The USD/JPY pair broke higher during the course of the session on Wednesday, clearing the top of the hammer that had formed on Tuesday. Remember, I mentioned the hammer yesterday due to the fact that it sat right above the 115 level, and the 38.2% Fibonacci retracement level from the move higher. With that being the case, I felt that this could be a nice buying opportunity. That’s exactly what we got as the market heading towards the 119 handle. We can break out over that level during the session, but at this point time I think the 120 will be tested. If we can get above there, I don’t see any reason why this market does go to the 122 handle to retest the previous high again.
Ultimately, I have no interest in buying the Japanese yen anyways, as the Bank of Japan continues to work against the value of the currency.

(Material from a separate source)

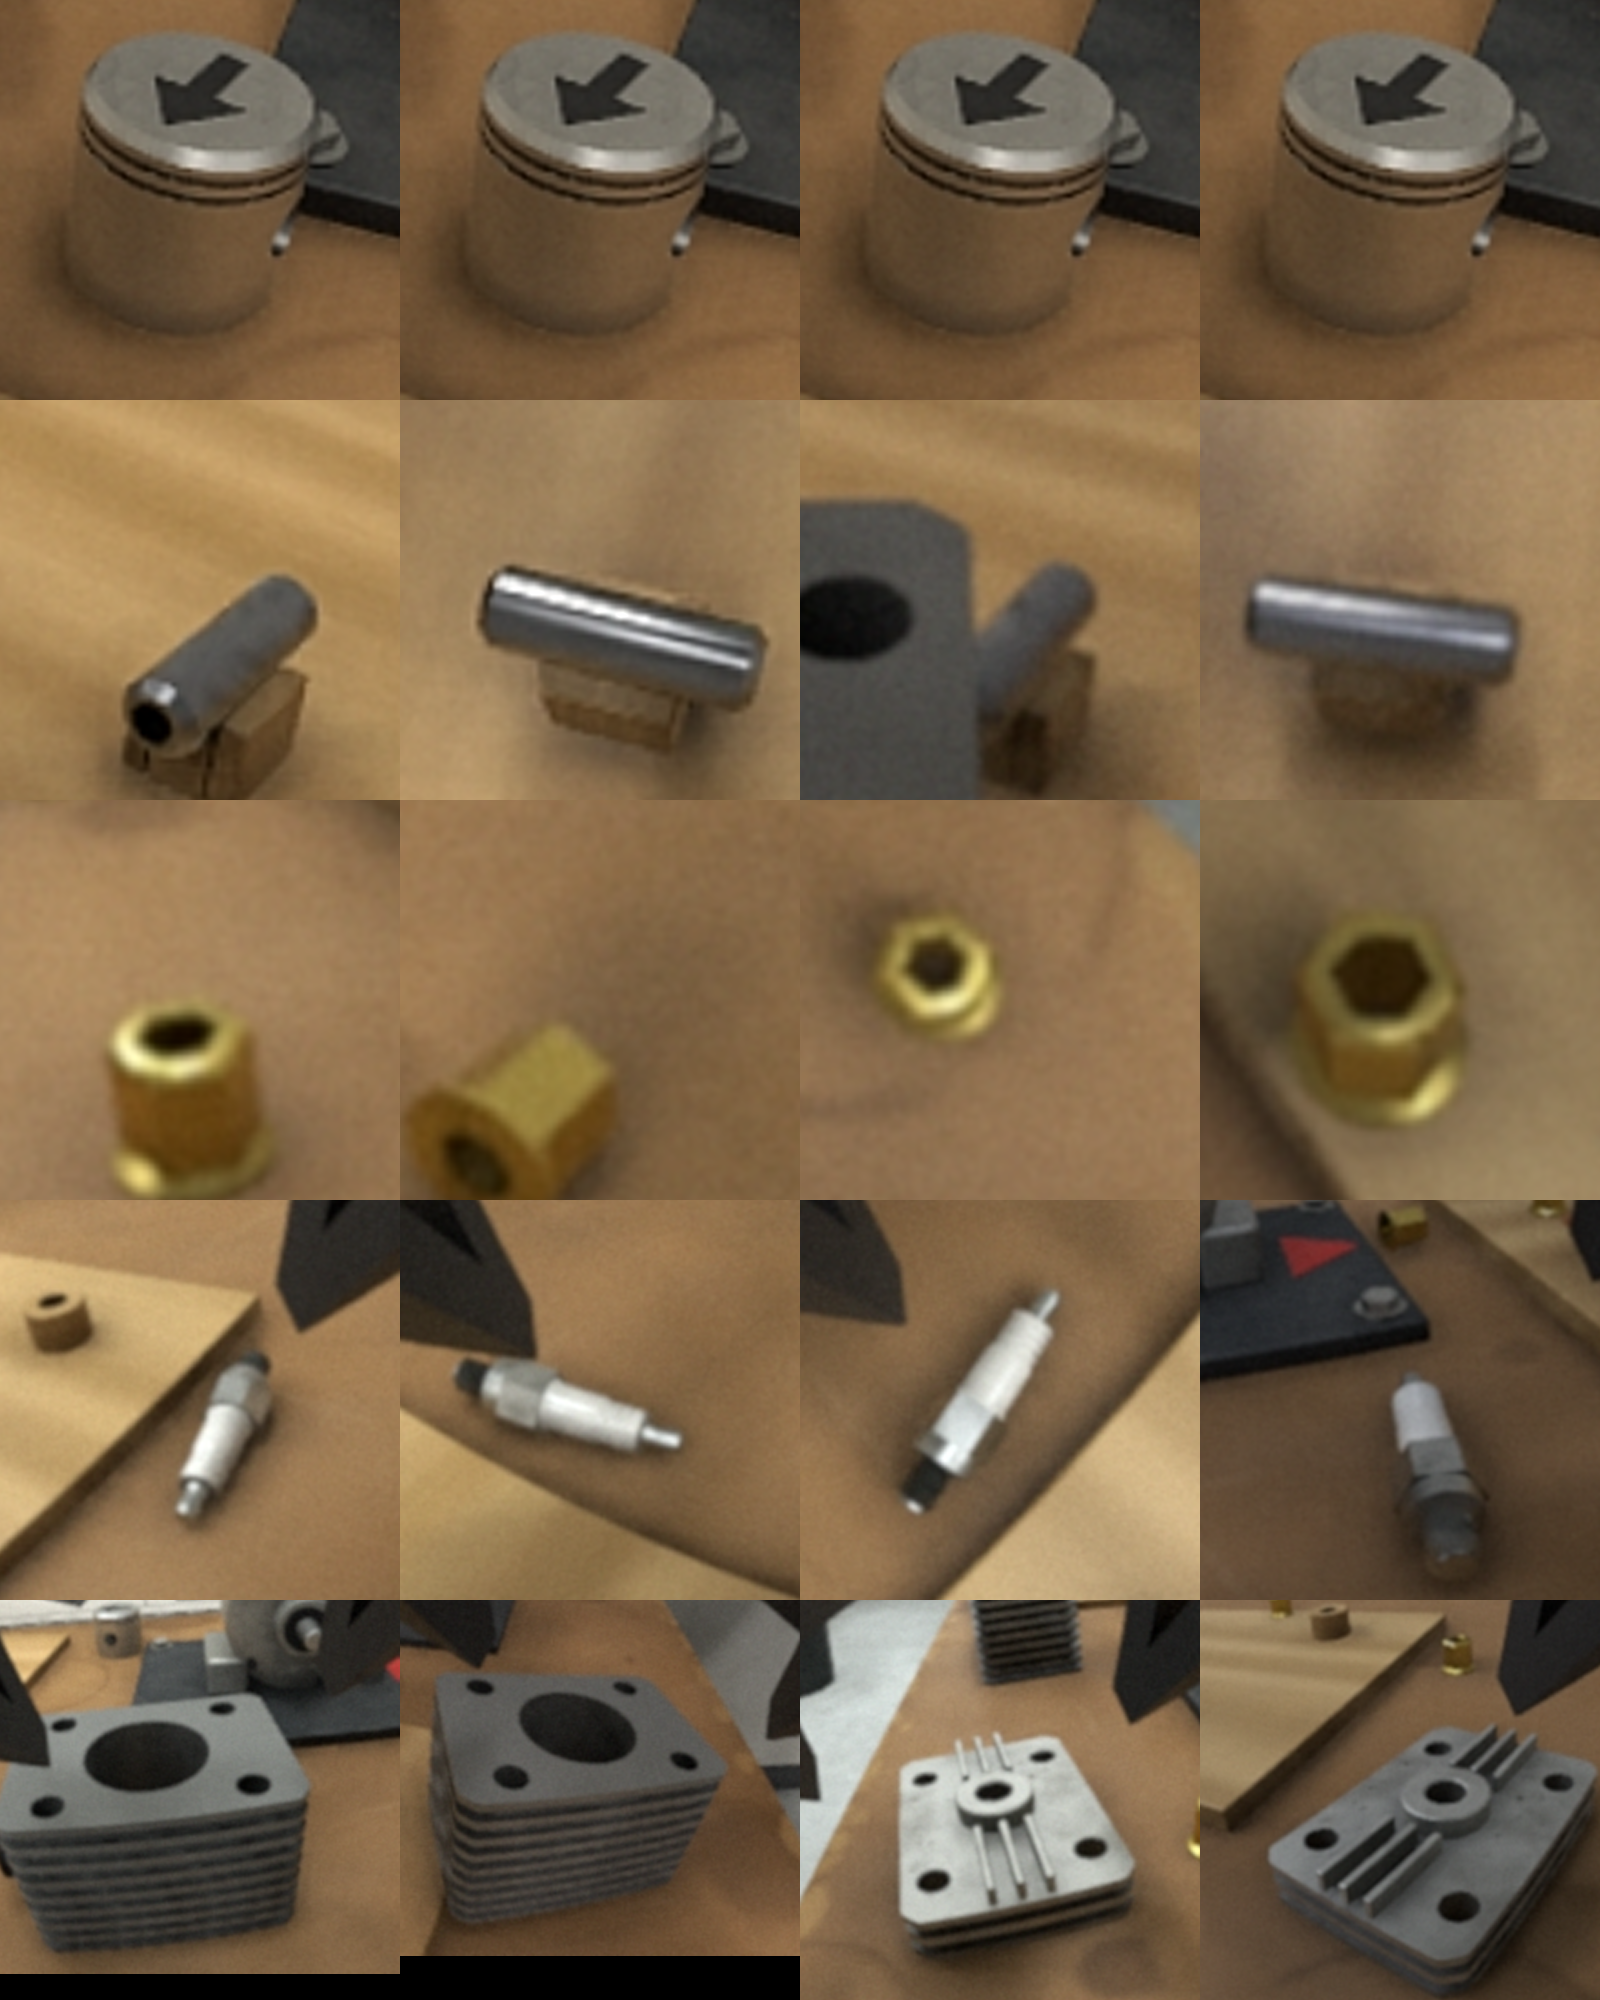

I believe the pullbacks continue to be buying opportunities, and should be thought of as “value” in the US dollar, which of course is the most favored currency in the Forex markets right now.
Buying dips
I’m continuing to buy dips in this pair as I think it’s only a matter time before the market breaks out to the upside for the longer term. I think that this is a multitier trading I cannot stress enough how much profit can come by shorting the Japanese yen one the currency markets stabilize as they seem to have done recently. After that the fact that the US dollar is so favored, and you essentially have a “one-way trade” in this marketplace right now.
Keep in mind that dips can be 200 pips, and still don’t change the trend. With that being the case, you have to simply look at value add small positions on top of the ones you are have, and discipline build a monster position. That’s what I have been doing for a couple of months now, and I’ve already had nice returns due to that position.